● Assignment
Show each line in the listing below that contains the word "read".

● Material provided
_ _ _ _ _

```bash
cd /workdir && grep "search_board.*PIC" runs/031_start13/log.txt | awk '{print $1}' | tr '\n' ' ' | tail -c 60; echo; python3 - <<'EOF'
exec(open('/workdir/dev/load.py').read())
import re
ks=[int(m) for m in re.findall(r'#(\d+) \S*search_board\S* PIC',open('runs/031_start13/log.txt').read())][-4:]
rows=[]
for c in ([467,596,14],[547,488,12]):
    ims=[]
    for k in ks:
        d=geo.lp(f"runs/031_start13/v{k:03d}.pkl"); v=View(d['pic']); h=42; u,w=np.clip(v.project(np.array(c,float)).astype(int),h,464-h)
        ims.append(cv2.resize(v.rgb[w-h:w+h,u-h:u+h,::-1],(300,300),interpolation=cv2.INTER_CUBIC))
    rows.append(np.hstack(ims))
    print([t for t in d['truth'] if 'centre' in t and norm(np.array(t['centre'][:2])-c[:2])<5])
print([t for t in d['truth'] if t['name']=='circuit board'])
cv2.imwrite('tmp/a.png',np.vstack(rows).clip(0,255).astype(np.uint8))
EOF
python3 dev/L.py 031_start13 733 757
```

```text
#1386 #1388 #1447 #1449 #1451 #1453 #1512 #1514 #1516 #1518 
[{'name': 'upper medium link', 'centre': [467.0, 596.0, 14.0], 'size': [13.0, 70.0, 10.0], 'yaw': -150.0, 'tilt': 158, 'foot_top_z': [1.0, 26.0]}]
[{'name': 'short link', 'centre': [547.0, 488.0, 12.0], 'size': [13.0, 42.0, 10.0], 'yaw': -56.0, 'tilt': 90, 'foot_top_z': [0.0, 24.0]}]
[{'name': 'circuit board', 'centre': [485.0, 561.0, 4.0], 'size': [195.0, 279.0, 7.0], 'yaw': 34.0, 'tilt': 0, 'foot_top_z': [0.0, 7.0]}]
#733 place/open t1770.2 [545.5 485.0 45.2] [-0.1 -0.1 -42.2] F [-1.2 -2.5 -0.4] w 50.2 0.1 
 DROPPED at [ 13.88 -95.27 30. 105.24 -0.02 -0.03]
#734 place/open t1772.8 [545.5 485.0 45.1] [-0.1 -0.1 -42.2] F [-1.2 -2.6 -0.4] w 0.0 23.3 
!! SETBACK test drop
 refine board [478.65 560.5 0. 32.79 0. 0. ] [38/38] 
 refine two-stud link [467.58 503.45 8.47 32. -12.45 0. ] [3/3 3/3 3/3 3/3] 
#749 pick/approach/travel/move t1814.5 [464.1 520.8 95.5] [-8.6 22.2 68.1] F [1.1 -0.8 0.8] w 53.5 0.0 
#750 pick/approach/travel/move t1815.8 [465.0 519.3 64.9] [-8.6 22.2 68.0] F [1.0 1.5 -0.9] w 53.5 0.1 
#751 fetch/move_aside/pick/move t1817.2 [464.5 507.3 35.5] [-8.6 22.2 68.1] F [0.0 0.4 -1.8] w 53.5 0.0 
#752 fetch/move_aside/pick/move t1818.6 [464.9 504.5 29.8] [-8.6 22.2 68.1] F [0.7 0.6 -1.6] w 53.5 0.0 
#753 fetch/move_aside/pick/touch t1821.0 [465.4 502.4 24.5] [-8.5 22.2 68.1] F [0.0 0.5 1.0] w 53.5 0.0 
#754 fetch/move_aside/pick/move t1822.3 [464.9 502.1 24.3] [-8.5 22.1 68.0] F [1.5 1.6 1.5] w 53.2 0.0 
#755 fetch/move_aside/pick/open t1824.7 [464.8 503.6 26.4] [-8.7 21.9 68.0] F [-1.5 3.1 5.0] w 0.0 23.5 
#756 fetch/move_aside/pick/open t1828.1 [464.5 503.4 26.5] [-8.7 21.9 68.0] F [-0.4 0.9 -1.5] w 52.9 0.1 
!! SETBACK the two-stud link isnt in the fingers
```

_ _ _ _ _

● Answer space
exec(open('/workdir/dev/load.py').read())
ks=[int(m) for m in re.findall(r'#(\d+) \S*search_board\S* PIC',open('runs/031_start13/log.txt').read())][-4:]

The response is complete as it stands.